La crise sanitaire est un exemple frappant de l’absence de traitement du genre dans les médias. La pandémie affecte les femmes et les hommes de manière différente. Pour Marlène Coulomb-Gully, durant la crise, les médias ont « renvoyé les femmes à leur invisibilité coutumière ». Les confinements ont favorisé les violences conjugales envers les femmes et les enfants. Le télétravail aussi, affecte majoritairement les femmes. De plus, la première ligne face au Covid est largement féminisée. Cependant, la pandémie a disqualifié les femmes de l’actualité. Les militantes activistes se sont substituées aux journalistes pour porter les combats des femmes. Cet « oubli » des femmes témoigne d’un manque de prise en compte du prisme du genre dans le traitement de l’information. Cette réalité est celle de la moitié de la population. Ne pas la prendre en compte revient à biaiser notre compréhension du monde.

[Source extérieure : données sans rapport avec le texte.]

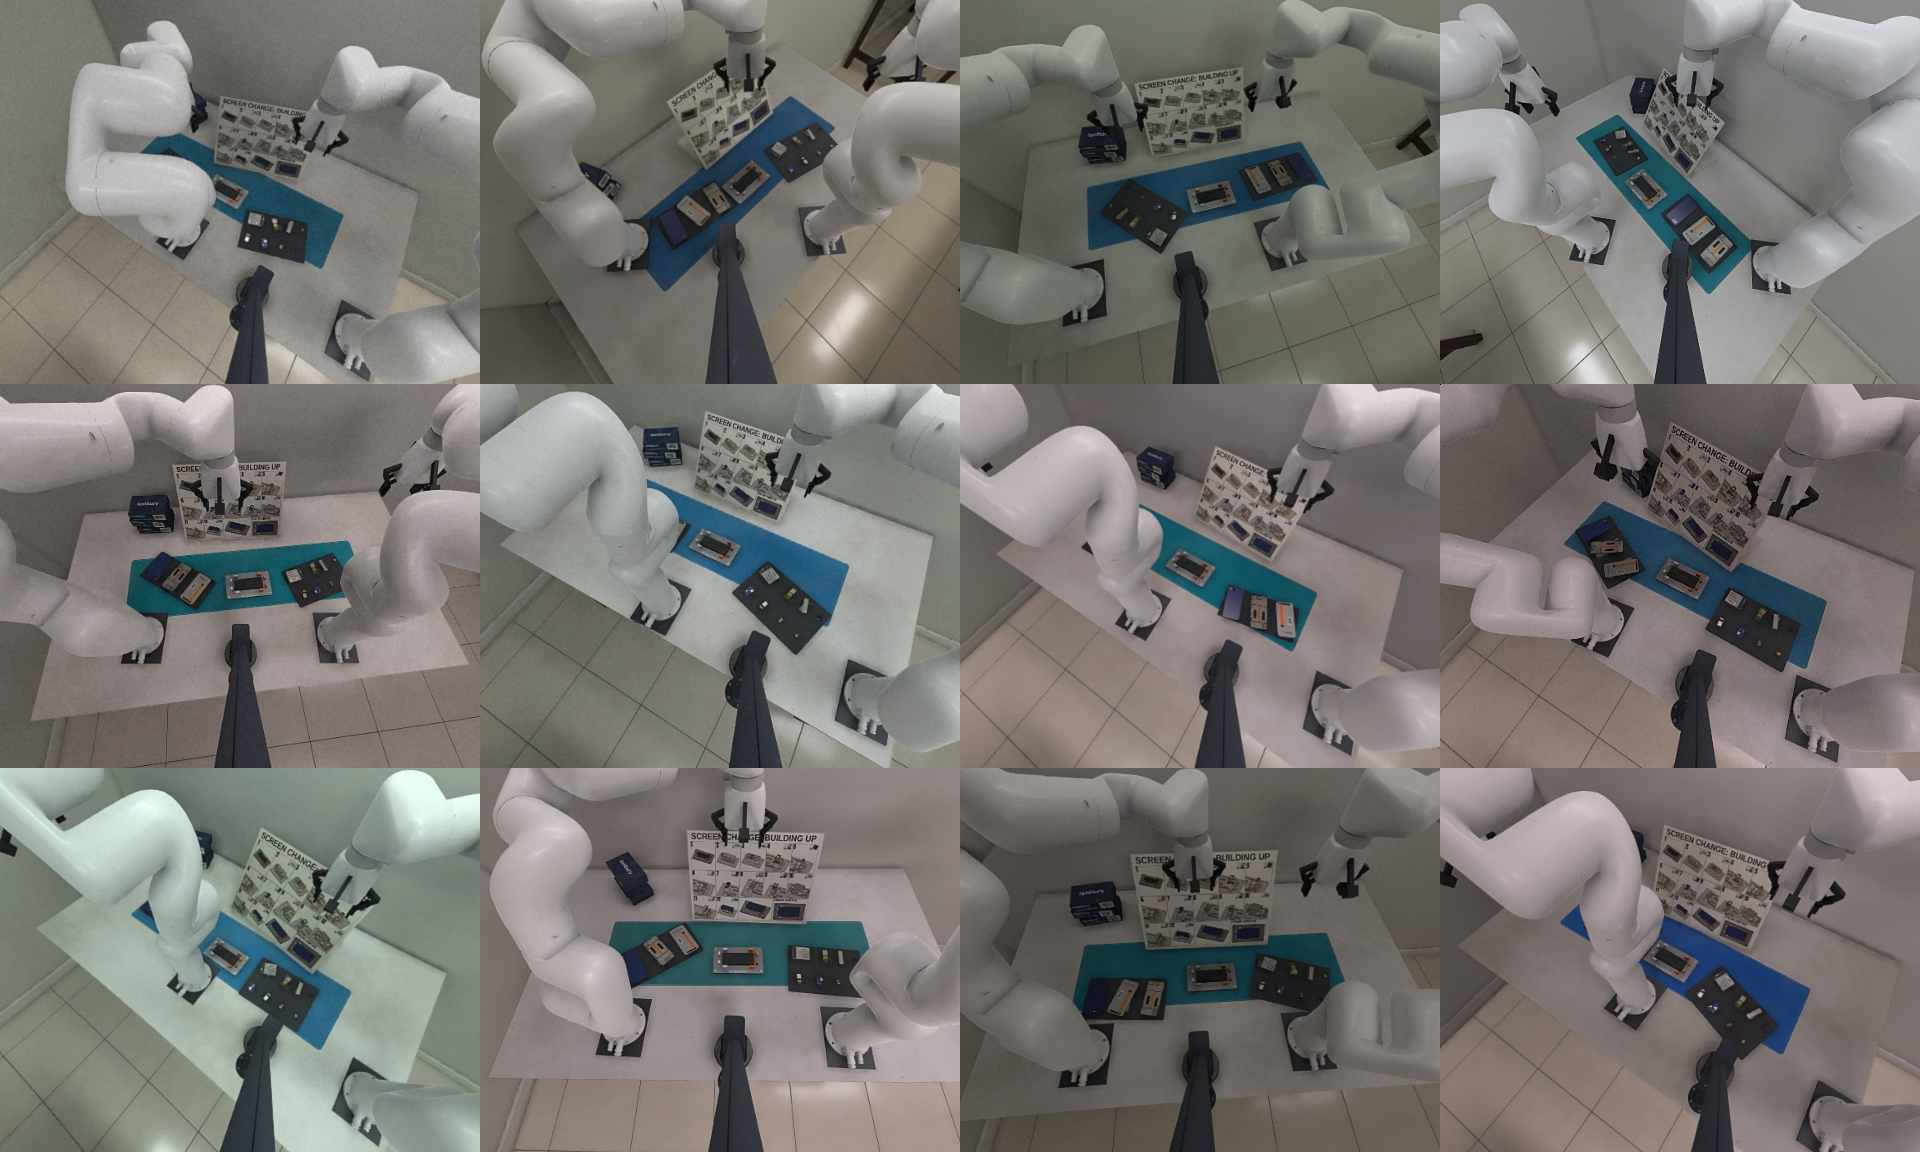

Intégrer le prisme du genre dans le traitement de l’information nécessite un processus au long terme. C’est justement le travail de Lénaïg Bredoux, journaliste responsable éditoriale de l’égalité des genres à Médiapart. En charge de la production éditoriale, elle peut décider d’accorder plus de place aux sujets traitant des femmes. Son rôle est aussi de rendre certains sujets plus transversaux, pour qu’ils intègrent le prisme du genre. La présence de « gender editorialist » comme Lénaïg Bredoux est de plus en plus fréquentes au sein des médias. Elle permet d’aller vers une actualité plus égalitariste.

De la même manière, certaines écoles de journalisme proposent des formations au genre à leurs élèves. Cet apprentissage permet de former des journalistes plus conscient.es de la dimension du genre. En résulte un traitement de l’information plus juste et plus équitable. Cependant, ces formations restent rares encore aujourd’hui.